The inner workings of an AI system can’t be understood or explained, much less regulated, but the entities that employ them can be, and should be.
That said, artificial intelligence is not the aspect of digital technology that concerns me the most. I think AI will be easy to control if we just use it as a tool directed at specific problems under publicly known circumstances. That’s more likely every day given the increasing difficulty of hiding anything. What is more worrisome to me is the extent to which digital technology is permeating our lives. It’s becoming more and more likely that any built environment is capable of listening to us and responding. It’s not surveillance that concerns me. I was recently in a large room with a couple of young people, one of whom was in the room for the first time. He wanted to know the time and started shouting out, “Siri, Allexa,” until I pointed out the clock. He quite reasonably thought there was a good chance that the digital world as present in the room as he and I.

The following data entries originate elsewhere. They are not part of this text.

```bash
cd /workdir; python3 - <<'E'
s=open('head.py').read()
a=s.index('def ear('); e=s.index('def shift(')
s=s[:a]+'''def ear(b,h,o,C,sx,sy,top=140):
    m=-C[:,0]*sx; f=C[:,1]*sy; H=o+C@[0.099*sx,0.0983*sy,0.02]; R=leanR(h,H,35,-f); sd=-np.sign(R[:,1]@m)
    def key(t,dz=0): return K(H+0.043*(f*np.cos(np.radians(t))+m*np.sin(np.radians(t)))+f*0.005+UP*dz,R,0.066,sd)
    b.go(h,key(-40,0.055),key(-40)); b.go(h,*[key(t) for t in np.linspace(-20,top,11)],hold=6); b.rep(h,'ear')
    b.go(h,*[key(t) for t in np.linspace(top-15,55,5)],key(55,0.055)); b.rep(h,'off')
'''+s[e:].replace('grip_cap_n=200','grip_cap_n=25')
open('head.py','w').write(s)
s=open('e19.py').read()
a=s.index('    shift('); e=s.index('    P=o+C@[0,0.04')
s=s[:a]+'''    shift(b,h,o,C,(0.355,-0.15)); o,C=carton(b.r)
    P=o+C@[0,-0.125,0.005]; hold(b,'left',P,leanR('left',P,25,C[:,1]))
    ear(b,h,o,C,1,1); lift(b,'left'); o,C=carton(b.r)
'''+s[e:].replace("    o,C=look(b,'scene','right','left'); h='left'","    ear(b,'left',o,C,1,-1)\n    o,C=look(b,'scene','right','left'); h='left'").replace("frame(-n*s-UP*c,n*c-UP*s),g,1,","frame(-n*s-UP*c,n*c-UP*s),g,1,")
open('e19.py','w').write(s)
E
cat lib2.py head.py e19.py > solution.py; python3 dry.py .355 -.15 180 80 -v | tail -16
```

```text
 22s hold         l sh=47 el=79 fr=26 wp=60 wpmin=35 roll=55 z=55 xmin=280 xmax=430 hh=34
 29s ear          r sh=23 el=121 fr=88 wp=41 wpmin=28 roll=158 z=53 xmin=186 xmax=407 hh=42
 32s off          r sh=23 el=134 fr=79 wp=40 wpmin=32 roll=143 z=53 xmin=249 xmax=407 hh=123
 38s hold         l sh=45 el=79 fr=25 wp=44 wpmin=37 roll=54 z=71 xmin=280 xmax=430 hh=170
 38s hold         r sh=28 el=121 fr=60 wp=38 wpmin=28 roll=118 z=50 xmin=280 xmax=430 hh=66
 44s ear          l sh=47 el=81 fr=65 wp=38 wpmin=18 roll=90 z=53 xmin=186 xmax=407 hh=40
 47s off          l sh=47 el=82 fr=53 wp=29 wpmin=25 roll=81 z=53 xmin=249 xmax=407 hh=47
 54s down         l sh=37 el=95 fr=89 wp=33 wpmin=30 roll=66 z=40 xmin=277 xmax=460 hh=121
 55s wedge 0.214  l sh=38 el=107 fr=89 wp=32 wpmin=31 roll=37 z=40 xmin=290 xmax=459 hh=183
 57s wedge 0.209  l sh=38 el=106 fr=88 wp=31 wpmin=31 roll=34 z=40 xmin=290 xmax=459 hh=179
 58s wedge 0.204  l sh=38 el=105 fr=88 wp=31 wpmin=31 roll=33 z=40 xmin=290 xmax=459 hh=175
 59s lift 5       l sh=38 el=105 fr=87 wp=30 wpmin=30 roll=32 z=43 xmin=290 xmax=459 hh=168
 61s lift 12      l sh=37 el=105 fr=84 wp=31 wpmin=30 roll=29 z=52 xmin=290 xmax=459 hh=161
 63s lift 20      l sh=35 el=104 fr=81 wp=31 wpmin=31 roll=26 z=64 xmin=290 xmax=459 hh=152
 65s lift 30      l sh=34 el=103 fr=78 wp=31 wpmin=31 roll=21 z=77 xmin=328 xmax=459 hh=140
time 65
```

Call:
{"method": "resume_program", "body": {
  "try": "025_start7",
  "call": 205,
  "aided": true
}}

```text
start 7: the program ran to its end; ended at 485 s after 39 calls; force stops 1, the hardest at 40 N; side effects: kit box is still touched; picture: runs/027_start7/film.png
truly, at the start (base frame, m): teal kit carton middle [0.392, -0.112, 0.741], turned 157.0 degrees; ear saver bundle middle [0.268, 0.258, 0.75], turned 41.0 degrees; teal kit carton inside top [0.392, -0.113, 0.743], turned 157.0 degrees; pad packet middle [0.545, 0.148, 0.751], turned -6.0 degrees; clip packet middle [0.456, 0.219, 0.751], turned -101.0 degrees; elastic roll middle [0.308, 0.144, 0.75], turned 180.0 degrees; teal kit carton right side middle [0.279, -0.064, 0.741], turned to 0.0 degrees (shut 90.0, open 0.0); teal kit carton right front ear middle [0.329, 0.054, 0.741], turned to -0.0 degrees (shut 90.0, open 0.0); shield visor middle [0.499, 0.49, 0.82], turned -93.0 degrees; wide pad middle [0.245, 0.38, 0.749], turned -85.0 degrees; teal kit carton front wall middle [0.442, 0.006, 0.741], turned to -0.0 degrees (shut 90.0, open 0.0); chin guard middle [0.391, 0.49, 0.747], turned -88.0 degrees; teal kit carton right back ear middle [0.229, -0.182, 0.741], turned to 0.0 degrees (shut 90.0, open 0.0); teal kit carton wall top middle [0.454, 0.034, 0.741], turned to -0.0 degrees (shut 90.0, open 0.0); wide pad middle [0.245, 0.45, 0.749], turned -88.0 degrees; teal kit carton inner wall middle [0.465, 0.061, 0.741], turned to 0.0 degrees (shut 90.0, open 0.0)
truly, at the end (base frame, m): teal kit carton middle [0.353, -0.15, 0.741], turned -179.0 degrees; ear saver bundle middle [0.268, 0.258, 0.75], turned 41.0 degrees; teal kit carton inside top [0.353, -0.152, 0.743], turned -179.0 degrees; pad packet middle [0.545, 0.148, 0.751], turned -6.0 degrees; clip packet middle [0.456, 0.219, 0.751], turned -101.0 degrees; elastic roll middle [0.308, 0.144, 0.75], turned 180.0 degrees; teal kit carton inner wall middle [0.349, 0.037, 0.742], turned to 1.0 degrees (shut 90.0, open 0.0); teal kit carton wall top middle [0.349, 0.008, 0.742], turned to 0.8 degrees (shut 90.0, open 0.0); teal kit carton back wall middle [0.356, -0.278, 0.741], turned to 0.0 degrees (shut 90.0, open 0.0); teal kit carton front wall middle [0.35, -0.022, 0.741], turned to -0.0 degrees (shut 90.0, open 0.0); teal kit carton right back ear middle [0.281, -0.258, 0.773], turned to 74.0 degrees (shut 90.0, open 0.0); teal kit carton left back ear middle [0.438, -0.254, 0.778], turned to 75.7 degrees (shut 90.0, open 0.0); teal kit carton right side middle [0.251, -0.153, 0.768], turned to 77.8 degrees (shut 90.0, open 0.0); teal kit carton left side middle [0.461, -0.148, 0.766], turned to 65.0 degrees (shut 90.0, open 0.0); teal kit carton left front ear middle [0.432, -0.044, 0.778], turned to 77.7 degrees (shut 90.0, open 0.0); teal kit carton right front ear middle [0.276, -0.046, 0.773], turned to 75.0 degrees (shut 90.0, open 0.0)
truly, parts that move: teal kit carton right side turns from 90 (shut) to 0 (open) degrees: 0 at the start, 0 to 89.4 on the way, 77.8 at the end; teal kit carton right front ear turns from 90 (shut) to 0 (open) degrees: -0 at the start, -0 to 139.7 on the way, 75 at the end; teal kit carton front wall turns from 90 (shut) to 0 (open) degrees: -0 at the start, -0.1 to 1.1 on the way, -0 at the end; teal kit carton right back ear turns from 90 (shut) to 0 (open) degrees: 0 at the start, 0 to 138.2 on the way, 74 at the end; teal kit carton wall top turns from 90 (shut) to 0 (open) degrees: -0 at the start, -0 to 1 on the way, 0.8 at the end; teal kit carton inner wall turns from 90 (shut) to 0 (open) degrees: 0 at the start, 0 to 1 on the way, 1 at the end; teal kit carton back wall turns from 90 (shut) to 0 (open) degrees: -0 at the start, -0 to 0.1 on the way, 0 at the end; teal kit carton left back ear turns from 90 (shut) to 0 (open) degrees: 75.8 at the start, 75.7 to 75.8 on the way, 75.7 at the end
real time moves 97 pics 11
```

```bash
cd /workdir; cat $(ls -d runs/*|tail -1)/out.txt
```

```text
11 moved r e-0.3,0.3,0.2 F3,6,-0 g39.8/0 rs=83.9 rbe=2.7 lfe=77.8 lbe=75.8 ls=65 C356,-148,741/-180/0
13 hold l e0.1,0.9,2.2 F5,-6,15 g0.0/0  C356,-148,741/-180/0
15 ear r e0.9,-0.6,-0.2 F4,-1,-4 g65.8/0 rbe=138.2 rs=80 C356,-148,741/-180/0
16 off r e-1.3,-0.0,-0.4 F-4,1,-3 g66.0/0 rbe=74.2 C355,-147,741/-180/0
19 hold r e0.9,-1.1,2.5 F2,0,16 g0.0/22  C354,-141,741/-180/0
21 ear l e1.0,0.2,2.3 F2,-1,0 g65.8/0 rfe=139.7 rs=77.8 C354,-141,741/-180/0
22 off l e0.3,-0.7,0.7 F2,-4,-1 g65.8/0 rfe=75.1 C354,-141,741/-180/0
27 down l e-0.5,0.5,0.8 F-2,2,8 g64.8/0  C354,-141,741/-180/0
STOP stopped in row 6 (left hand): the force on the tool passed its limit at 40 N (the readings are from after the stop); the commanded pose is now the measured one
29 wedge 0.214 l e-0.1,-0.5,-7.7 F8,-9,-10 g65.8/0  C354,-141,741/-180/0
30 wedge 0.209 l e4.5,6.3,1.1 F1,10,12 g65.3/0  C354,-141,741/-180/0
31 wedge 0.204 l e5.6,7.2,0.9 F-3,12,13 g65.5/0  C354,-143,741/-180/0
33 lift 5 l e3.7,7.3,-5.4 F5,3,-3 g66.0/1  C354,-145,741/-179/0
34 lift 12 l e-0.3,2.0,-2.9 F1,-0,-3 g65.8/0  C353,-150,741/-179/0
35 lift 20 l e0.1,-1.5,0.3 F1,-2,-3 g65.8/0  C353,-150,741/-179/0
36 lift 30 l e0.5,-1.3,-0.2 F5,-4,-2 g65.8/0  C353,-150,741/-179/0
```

This is an entirely new condition. Homo sapiens evolved in a natural environment. It’s what our biological and psychological systems are prepared for. Our minds aren’t adapted to an environment that is ready at every moment to serve us personally, but is not itself a person and is at least potentially present everywhere we go. Combine that with facial recognition and soon every room you enter will know you’re there and present you with a personalized list of all the options available to you in that room. No searching, no discovery. No interaction with the unknown. Everything tailored to the individual.
That will change us. There will be a constant mismatch between what we’re adapted to do for ourselves and what the environment will do for us. I don’t know where it will lead, but I can’t believe that it will be universally good for us. I’m not confident leaving it up to market forces that will encourage a race to the very bottom to produce the most unhealthy products and life styles. It may already be too late to try to steer the progress of this technology, but that doesn’t excuse us from trying.
Lou Conover, has been a resident of Amherst since 1986, had a twenty year career in software, followed by twelve years teaching mathematics in China, and retired five years ago. He currently spends his time writing and making music and art. Some of his work can be seen at shingledesigns.com.
I recommend two additional references to help folks think about the challenges that AI poses and whether we ought to be worried about it and paying closer attention.
Today’s (5/30) The Daily, from the New York Times, entitled, The Godfather of AI Has Some Regrets, features an interview with Geoffrey Hinton who helped invent the technology behind ChatGPT. https://www.nytimes.com/2023/05/30/podcasts/the-daily/chatgpt-hinton-ai.html. It’s about 30 min long and worth the time.
And there was a humorous article in Sunday’s NYT (though apparently not humorous for the attorney in question) about a lawyer who had ChatGPT write a court filing for him. It did not go well. The AI made up all of the case law it quoted and the lawyer is now facing discipline.